After having publishing only a handful of essays in my life, an odd conflagration of requests and acceptances resulted in my publishing four essays in recent months. I think this might mean that I'm getting old, and people believe that wisdom has somehow accumulated in me? I doubt that, but I did at least learn that I quite like writing essays.
First up, I had an essay published in
the anthology
Resonance: Essays on the Craft and Life of Writing. The book was edited by Andrew Chesham and Laura Farina, who run SFU's Creative Writing program (where I teach "
Poetry 1"), and my essay is drawn in part from my lecture material in that class. Entitled "The Power of Adjacency," it looks at how poetic language's greatest strength is its ability to "pock the linear with collaborative gaps": to leave things out so that the reader can fill them in using their own imagination. While my essay isn't online, I've posted small excerpts from the book
here and
here.
The book features 43 (!) essays on the writing life and craft, and I encourage you to check it out on the Anvil Press website or at a bookstore near you!

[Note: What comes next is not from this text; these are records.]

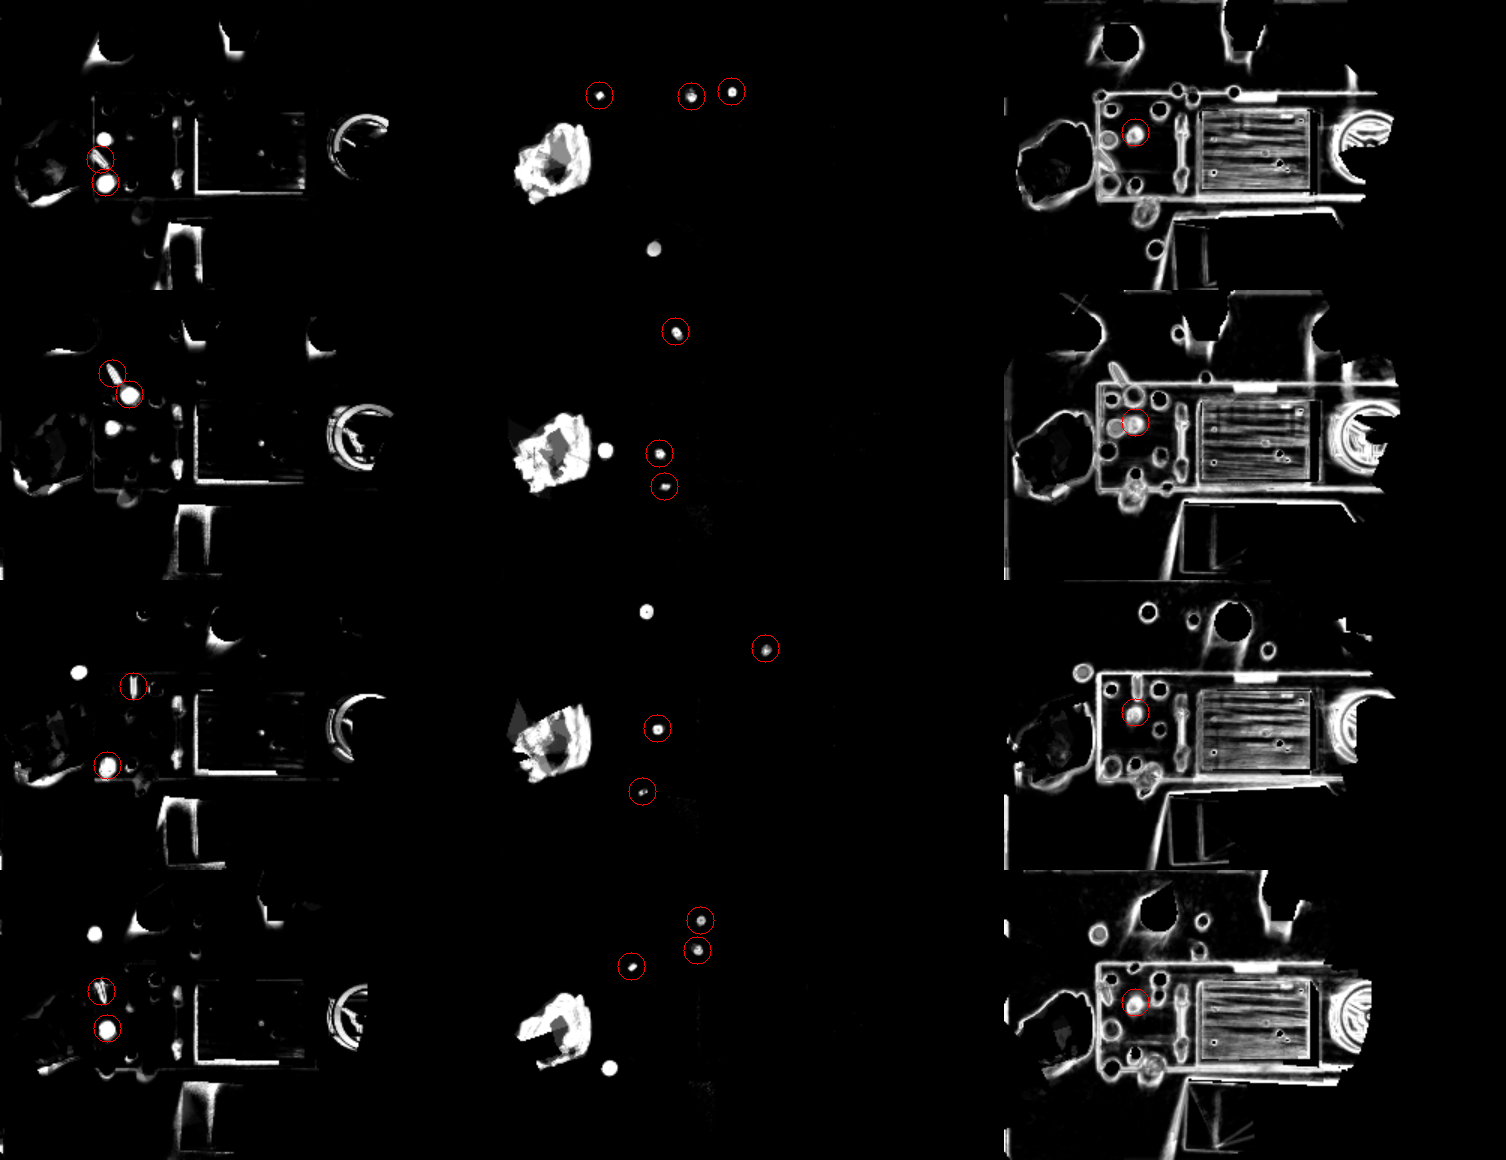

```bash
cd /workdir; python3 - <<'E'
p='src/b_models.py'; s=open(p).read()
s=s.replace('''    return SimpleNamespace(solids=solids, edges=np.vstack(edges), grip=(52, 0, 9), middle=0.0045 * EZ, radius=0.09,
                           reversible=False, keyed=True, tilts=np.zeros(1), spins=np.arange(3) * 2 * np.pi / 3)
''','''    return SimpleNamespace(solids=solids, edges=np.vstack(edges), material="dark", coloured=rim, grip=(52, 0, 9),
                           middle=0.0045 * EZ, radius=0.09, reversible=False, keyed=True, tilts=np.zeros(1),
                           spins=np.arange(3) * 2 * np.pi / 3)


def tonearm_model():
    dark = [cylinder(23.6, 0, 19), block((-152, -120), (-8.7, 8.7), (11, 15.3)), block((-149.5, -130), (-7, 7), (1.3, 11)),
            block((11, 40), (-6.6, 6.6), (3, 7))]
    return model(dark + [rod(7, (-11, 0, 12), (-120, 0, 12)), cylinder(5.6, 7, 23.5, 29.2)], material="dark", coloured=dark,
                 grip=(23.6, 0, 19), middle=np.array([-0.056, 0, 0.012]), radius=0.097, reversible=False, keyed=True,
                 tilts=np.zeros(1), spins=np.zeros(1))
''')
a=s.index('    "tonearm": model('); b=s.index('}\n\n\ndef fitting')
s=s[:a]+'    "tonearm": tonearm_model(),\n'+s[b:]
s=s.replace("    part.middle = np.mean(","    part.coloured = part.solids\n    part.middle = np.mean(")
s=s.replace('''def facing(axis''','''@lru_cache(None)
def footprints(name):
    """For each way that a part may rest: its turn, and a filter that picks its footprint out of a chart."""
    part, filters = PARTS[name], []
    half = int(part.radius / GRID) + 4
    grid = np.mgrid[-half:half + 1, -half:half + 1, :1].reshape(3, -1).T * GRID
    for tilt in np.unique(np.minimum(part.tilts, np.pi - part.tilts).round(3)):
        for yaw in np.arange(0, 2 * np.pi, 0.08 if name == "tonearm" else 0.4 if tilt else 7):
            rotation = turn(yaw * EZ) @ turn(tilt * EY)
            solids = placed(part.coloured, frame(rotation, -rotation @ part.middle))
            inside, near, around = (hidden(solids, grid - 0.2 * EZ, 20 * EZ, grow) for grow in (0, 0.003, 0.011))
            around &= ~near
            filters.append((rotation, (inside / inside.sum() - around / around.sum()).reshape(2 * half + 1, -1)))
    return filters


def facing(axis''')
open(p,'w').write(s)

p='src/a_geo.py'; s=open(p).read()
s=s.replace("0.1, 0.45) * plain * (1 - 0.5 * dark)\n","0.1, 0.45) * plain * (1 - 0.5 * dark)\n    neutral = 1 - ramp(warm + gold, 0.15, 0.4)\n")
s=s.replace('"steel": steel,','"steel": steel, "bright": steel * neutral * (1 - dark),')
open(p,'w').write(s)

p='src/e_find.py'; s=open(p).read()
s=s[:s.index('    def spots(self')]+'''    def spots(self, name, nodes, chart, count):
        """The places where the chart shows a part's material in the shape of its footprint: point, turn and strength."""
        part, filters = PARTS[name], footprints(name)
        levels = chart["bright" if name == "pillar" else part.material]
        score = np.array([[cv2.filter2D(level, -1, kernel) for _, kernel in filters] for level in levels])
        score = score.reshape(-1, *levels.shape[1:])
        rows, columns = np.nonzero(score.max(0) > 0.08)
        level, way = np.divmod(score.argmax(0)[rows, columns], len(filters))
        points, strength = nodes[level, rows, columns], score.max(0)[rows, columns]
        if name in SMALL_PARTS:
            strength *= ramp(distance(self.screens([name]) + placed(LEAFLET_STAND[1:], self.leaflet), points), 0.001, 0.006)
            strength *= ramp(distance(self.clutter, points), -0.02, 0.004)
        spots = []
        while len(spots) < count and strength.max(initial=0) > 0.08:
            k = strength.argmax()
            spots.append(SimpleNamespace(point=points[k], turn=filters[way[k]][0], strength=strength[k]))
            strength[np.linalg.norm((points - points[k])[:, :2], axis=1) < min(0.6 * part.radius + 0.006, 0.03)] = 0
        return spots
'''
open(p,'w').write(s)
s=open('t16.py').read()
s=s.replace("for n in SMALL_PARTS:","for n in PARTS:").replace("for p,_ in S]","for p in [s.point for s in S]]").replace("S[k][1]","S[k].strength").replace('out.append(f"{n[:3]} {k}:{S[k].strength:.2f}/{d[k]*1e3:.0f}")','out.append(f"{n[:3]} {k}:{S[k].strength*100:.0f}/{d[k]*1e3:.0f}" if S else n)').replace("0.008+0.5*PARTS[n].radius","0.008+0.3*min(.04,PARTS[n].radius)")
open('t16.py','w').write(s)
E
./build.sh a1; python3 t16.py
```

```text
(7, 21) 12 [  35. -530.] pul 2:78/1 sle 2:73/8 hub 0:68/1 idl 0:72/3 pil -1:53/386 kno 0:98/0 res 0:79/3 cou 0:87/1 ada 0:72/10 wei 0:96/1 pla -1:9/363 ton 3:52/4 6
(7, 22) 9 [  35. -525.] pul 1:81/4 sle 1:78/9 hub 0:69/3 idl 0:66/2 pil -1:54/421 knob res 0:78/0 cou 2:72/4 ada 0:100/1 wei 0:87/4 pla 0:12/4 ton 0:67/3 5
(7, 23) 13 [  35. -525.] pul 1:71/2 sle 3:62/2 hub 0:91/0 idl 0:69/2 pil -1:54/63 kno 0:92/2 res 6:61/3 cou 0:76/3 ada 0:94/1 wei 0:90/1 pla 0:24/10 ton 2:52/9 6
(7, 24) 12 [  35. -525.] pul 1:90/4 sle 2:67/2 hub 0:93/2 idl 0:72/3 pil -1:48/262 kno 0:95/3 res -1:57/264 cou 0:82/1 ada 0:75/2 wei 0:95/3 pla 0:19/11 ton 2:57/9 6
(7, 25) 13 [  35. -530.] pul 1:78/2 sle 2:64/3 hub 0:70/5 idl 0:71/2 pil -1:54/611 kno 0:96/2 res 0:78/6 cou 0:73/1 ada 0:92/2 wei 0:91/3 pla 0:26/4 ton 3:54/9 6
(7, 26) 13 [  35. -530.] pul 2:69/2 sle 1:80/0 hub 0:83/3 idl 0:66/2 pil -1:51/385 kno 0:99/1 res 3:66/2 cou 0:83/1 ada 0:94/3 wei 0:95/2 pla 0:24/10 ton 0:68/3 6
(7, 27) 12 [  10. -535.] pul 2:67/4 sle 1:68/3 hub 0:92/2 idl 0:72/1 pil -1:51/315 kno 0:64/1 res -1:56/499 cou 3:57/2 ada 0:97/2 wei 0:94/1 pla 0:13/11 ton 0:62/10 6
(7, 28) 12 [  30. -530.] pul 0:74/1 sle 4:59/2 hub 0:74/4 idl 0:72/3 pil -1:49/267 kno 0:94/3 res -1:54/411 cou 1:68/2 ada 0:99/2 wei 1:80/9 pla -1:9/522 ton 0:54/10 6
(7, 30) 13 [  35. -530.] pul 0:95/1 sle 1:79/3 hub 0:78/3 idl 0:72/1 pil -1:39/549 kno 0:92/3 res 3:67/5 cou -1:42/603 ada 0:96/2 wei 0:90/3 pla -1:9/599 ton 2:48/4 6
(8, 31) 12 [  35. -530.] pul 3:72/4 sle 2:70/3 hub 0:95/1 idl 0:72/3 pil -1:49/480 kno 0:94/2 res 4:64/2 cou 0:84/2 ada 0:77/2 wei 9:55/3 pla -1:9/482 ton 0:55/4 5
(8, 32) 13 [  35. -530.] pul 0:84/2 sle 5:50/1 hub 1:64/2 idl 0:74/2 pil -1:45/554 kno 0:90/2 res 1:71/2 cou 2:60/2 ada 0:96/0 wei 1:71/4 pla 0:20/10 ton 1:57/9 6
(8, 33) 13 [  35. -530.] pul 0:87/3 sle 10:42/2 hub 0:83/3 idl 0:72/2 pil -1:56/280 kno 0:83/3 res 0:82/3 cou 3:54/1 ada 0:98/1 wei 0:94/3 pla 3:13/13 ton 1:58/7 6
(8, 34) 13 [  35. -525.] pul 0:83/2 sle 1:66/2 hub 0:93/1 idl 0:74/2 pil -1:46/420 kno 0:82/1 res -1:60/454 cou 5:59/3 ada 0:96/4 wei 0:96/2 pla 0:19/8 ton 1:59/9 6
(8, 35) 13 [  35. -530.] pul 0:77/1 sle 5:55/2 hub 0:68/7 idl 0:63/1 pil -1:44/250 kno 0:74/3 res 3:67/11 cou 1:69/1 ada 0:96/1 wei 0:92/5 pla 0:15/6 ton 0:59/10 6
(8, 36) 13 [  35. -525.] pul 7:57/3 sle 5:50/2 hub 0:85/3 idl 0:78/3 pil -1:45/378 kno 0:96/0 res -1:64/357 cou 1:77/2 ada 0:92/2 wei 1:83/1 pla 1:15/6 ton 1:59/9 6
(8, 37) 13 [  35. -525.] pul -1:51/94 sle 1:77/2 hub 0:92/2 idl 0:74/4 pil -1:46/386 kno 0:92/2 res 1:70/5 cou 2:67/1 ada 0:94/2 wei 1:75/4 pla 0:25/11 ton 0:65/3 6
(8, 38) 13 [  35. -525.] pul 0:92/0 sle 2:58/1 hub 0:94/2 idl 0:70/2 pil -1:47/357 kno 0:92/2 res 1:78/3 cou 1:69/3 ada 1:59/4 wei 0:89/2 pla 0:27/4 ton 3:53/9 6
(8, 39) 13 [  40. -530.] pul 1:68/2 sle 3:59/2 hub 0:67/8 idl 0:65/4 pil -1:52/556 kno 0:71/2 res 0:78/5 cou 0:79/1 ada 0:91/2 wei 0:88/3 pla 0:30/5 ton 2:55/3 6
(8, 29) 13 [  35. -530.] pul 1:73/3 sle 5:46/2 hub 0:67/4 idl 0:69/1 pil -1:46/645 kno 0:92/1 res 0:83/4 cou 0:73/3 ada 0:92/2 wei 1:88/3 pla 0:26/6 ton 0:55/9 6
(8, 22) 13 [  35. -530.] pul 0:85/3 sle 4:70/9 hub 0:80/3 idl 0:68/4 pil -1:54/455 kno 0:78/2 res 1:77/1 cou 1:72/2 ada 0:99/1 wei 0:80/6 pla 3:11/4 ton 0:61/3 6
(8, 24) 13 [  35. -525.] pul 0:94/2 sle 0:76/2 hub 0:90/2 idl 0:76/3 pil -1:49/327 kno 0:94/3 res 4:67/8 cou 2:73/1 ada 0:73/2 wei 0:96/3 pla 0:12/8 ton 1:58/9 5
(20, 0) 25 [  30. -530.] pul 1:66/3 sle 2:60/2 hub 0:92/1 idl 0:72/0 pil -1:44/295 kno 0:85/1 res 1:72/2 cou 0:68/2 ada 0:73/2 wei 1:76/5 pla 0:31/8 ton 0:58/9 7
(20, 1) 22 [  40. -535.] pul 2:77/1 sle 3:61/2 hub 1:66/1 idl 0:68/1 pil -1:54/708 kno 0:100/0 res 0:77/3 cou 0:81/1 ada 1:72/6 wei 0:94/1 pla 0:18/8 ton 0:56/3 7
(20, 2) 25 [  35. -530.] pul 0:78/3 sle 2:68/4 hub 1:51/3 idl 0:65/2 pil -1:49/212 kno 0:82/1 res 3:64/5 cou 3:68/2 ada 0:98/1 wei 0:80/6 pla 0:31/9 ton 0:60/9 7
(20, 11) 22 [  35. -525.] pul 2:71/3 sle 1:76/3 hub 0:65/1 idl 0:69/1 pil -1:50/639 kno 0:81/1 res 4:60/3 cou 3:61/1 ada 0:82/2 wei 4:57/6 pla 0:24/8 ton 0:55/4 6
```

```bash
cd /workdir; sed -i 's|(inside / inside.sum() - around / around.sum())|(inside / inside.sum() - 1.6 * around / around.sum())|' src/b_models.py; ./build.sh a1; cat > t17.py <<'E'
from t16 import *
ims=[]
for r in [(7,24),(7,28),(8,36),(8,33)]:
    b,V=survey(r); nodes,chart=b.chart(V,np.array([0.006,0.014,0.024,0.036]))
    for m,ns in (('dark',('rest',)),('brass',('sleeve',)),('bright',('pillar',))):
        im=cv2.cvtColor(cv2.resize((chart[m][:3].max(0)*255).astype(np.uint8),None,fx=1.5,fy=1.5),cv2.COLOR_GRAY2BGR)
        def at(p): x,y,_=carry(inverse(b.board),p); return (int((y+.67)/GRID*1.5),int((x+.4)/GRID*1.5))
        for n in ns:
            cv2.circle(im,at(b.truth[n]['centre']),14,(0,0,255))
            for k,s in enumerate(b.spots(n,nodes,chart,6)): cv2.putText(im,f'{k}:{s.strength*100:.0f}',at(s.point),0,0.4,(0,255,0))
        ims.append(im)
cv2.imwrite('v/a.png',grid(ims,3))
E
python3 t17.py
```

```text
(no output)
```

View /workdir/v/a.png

Next, I was honoured to be asked to write a "Note on Writing" for
EVENT magazine. The notes are an annual tradition dating back to 1989, with the first 32 years of essays being collected recently in
a really tremendous anthology (I've posted a bunch of excerpts on the blog, you can read some *deep breath*
here,
here,
here,
here,
here,
here and
here.)
My essay was part of the first set of essays after the anthology - so if EVENT survives another 50 years, it should appear right at the front of the next anthology. EVENT 50.3 features Notes of Writing by me, Anna Ling Kaye, Amanda Leduc and Brandon Wint. My essay, "On Silence," is about my motivations for writing: why I write and why I might stop writing one day. Check out the issue if you get the chance.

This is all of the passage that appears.